When a predator disappears, the prey will multiply. When prey dies out, the predator will see its ranks decrease as well. Many people fail to realize just how interconnected all species on this planet really are.
In oceans around the world, there are eerie areas that are devoid of nearly all life. These dead zones are characterized by a lack of oxygen, and they are caused by excess nitrogen from farm fertilizers, emissions from vehicles and factories, and sewage. The number of dead zones has been growing fast – since the 1960’s, the number of dead zones has doubled every 10 years.
They range in size from under a square mile to 45,000 square miles, and the most infamous one of all is in the Gulf of Mexico, a product of toxic sludge that flows down the Mississippi from farms in the Midwest. These ‘hypoxic’ zones now cover an area roughly the size of Oregon.
We are so proud of our technological skills, we have found more and more efficient ways to take more and more fish out of the oceans of our planet. Millions of people across the world depend upon fish as a major staple in their diet. As such, commercial fishermen have been pulling such a huge quantity of fish from the oceans that we are heading toward a global collapse of all species currently fished – possibly as soon as the year 2048. Like large-scale mammal extinction, the collapse of fish species would have a major impact on the world’s ecosystems.
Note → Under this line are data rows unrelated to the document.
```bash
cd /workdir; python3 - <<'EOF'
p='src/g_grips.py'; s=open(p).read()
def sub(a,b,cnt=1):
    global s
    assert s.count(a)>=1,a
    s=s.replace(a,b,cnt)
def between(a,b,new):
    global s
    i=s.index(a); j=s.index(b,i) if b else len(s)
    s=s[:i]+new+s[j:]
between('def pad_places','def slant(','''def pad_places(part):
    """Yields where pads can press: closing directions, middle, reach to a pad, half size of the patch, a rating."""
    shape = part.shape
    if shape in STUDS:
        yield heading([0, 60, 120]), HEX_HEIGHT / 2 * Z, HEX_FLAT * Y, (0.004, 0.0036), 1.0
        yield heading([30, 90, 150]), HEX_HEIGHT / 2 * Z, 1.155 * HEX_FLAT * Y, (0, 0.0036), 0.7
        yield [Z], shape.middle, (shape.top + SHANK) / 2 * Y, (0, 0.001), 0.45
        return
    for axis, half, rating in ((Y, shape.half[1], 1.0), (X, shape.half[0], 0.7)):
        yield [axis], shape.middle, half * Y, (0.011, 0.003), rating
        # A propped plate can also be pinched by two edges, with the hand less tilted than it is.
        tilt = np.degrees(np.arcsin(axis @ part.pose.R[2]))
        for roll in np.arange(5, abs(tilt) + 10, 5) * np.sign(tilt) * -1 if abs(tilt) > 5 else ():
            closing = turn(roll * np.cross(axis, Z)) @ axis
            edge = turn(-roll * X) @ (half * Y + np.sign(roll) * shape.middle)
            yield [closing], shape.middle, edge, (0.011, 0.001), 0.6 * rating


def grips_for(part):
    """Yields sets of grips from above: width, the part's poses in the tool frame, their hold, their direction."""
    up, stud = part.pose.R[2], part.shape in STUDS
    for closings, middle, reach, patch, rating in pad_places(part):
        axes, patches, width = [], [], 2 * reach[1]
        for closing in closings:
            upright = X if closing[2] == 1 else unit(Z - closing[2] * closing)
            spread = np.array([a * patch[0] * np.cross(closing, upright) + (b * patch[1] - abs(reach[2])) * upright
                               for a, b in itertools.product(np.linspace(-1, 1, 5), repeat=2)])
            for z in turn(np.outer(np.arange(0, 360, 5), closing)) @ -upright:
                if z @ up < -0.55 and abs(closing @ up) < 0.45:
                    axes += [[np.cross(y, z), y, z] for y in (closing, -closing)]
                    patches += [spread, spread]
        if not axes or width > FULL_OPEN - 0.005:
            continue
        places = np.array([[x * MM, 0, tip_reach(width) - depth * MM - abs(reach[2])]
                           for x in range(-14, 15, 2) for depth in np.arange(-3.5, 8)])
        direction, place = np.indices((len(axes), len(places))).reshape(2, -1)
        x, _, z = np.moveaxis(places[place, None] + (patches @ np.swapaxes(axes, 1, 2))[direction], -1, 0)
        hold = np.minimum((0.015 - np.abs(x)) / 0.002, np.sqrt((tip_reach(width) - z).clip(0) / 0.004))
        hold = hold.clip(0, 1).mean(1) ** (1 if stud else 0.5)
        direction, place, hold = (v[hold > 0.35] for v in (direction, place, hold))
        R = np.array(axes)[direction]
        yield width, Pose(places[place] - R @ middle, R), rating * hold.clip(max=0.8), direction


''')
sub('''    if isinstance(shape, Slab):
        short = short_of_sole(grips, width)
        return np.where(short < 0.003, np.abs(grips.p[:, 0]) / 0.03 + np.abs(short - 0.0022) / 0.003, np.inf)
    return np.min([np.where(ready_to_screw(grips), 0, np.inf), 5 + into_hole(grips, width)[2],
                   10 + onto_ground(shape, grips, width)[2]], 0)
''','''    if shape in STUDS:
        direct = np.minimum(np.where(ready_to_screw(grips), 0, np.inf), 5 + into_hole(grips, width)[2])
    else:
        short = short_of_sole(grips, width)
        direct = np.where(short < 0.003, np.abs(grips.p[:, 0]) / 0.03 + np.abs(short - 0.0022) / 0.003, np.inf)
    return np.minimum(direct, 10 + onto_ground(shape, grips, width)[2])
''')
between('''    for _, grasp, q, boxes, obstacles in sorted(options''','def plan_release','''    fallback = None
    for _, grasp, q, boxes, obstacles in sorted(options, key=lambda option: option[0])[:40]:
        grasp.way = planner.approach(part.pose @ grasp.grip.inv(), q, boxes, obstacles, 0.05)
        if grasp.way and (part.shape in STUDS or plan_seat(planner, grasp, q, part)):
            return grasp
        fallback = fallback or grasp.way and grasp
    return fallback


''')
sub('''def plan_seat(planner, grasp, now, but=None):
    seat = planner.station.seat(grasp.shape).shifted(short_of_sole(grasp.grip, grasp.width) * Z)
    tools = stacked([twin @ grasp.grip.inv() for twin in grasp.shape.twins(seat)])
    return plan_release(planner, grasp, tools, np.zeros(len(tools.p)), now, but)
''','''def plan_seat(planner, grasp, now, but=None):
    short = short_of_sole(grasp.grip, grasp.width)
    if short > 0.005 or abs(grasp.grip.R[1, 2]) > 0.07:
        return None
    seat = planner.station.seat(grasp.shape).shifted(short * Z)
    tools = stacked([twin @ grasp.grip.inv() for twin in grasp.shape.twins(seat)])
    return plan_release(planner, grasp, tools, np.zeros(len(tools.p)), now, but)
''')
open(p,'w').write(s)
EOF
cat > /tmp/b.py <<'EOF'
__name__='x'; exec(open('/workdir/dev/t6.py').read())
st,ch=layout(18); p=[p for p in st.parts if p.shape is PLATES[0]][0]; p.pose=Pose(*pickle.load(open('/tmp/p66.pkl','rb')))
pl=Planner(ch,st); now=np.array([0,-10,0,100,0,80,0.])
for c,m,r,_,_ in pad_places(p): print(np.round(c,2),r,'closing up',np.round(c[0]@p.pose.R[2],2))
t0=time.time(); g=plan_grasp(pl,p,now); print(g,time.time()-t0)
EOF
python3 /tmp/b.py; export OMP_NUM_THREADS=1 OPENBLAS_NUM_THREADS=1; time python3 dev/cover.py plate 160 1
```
‘Saving the rain forest’ has been at the forefront of the environmental movement for decades, yet here we are facing huge losses in the Amazon all the same. You might have thought that, with all the attention the rain forest has gotten, it wouldn’t need so much saving anymore – but unfortunately, global warming and deforestation mean that half of the Amazon rain forest will be destroyed or severely damaged by 2030.
The World Wildlife Fund has concluded that agriculture, drought, fire, logging and livestock ranching will cause major damage to 55 percent of the Amazon rain forest in the next 22 years. Another 4 percent will see damage due to reduced rainfall, courtesy of global warming.
These factors will destroy up to 80 percent of the rain forest’s wildlife. Losing 60 percent of the rain forest would accelerate global warming and affect rainfall in places as far away as India. Massive destruction to the rain forest would have a domino effect on the rest of the world. The WWF says that the ‘point of no return’, from which recovery will be impossible, is only 15 to 25 years away.
Polar sea ice is melting at an alarming rate, and it is not showing any signs of slowing down. It is perhaps the most dramatic, startling visual evidence of global warming, and it has got scientists rushing to figure out just how big of an effect the melting is going to have on the rest of the world. British researchers have said that the thickness of sea ice in the Arctic decreased dramatically last winter for the first time since records began in the early 1990s.
The research showed a significant loss in thickness on the northern ice cap after the record loss of ice during the summer of 2007. Meanwhile, Russia, America and Canada are rushing to set up commercial shipping through the Northwest Passage. At the South Pole, the collapse of the Larsen B and Wilkins ice shelves show how fast the area is warming.
It took nearly all of human history – from the first days of man on earth until the early 1800’s – to reach a global population of 1 billion. In just 200 years, we have managed to reach 7 billion.
That means the population has grown more since 1950 than in the previous four million years. We are adding roughly 74 million people to the planet every year, a scary figure that will probably continue to increase. All of those mouths will need to be fed. All of those bodies will need clean water and a place to sleep. All of the new communities created to house those people will continue to encroach upon the natural world.
What are we doing about these problems? We are talking about them. In fact, that is all we are doing, talking. And, while we talk, more and more, we will see conflicts between countries over resources; food, water and energy sources are becoming more and more common. People have begun fighting over basic needs.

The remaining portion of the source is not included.